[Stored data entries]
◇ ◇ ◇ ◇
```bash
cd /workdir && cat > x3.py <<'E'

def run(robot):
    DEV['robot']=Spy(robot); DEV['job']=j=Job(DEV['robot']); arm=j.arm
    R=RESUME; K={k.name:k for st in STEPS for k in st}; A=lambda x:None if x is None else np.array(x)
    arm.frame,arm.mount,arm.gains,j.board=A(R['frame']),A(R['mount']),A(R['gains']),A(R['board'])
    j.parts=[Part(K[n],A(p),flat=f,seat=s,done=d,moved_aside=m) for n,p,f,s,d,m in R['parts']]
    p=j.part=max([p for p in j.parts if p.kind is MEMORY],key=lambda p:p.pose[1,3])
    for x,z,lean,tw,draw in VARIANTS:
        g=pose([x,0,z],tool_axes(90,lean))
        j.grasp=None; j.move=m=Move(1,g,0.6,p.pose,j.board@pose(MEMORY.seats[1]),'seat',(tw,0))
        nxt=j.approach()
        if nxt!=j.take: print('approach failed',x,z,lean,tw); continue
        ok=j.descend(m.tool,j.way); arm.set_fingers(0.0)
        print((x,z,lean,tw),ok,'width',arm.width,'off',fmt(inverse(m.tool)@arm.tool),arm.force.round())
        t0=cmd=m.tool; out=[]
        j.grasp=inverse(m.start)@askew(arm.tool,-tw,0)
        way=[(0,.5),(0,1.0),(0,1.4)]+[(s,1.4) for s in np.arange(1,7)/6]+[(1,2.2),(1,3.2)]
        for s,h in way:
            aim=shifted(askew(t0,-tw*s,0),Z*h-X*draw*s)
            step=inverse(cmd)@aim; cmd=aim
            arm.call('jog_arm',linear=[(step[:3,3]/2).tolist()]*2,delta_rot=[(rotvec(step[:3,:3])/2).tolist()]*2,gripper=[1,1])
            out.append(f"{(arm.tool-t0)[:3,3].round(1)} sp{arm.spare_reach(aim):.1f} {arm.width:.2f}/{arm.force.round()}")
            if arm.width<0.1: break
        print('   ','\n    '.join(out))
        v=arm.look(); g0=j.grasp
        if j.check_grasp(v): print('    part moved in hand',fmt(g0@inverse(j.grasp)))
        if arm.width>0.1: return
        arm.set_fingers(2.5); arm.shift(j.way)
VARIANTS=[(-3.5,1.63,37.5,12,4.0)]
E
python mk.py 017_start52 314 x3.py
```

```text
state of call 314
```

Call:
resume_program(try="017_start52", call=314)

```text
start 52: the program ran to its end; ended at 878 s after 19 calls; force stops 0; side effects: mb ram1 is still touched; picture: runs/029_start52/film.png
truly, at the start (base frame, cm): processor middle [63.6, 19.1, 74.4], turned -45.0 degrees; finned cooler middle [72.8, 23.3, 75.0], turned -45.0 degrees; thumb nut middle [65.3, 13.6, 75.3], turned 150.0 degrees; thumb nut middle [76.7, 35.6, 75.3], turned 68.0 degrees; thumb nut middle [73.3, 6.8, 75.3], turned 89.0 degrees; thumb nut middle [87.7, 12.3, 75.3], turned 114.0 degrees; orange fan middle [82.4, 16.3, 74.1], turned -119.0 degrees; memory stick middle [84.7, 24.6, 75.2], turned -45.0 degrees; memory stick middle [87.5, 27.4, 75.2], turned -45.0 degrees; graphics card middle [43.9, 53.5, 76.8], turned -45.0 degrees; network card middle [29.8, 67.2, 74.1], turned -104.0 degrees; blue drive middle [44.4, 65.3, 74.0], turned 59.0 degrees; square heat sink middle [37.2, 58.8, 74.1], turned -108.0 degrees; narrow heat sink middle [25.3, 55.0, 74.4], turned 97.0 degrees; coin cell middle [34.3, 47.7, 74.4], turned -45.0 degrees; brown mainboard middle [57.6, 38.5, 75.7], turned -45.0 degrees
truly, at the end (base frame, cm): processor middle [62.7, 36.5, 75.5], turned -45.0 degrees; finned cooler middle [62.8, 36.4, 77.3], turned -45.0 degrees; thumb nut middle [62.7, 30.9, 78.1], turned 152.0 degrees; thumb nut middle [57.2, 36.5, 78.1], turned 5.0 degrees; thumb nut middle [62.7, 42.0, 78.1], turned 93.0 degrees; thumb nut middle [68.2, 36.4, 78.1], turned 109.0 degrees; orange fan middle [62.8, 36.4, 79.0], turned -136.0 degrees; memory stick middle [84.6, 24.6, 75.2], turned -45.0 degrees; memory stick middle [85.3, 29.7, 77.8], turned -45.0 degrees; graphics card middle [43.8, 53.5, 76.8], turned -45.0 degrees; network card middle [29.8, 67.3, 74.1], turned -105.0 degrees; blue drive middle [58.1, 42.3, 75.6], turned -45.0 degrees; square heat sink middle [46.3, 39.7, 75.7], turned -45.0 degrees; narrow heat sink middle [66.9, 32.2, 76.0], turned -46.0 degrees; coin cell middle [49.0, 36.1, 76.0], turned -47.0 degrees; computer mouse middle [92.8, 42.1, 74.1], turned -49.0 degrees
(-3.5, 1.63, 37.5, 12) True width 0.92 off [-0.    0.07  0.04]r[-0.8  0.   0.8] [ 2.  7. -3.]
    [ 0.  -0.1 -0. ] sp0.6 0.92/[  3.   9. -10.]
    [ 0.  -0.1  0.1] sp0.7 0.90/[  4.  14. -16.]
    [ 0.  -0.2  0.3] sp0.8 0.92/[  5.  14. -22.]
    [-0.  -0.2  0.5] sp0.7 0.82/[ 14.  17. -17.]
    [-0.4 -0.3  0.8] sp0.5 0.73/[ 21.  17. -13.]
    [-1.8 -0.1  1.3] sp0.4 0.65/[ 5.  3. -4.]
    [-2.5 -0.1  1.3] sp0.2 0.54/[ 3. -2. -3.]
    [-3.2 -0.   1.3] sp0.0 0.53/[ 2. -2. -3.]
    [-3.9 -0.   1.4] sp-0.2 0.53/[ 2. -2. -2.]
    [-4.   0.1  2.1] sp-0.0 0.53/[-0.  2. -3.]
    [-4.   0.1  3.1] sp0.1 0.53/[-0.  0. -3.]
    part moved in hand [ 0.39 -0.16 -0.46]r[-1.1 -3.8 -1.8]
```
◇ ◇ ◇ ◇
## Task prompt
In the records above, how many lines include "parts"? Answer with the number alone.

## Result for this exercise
2